The technique for measuring visual evoked potential requires intense interaction between the tester and the subject with the tester ensuring that the child is attending the test patterns. This interaction between subject and tester is especially important since the computer equipment, electrodes placed on the head, and eye patches can be very intimidating for the young patient.

Comparisons of the results of VEP estimated acuity to measured acuity with letter recognition tests show the same underestimation of an acuity deficit using VEP techniques. This is similar to results comparing recognition acuity tests to grating acuity tests and is likely due to the simpler task of resolving grating patterns compared to the higher order form discrimination task of letter recognition.

ISCEV (International Society for Clinical Electrophysiology of Vision ) sets the technical standards for visual electrophysiological testing. Each laboratory however must develop its own normative database and maintain high-quality control over data collection and interpretation. As this technology becomes more user-friendly and widely available, it is reasonable to expect increasing widespread clinical use of these techniques [28].

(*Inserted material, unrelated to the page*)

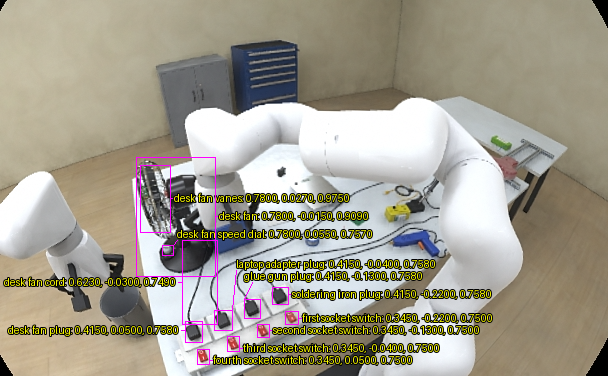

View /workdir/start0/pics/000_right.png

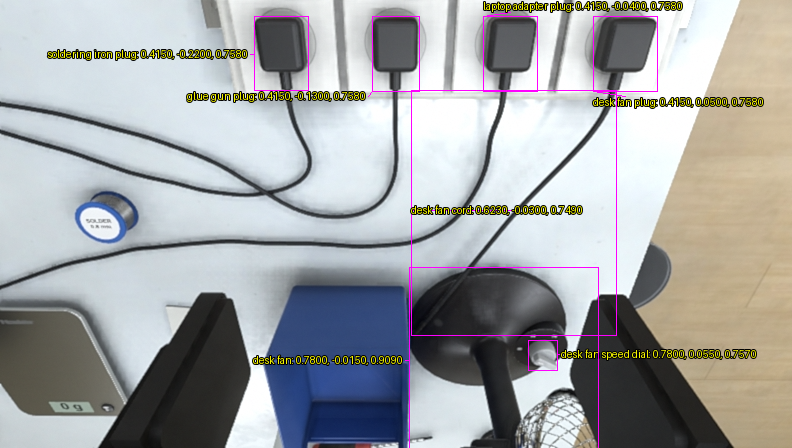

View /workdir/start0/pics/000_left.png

Recognition acuity tests rely on the form recognition of symbols, pictures, or letters of decreasing spatial frequency to determine the threshold acuity. Many optotypes in various arrangements have been proposed and several are in widespread use.

The Landolt C has been designated as the standard optotype for recognition acuity testing by the World Health Organization and the National Research Council of the National Academy of Science. However, no test has been designated standard for use in verbal, preschool children. The Allen and Snellen picture charts, which have simple recognizable pictures, tumbling E, crowded HOTV, and Snellen letters, have all been used for very young children, along with numerous variations of numbers of symbols per line and spatial relation of the symbols [29]. Lea symbols were introduced in 1980 and provide similar results to the Landolt C acuity testing and are now in widespread use [30]. Kay pictures provide comparable acuity assessment to logMAR acuity testing but may underestimate amblyopia in children with lower acuity [31].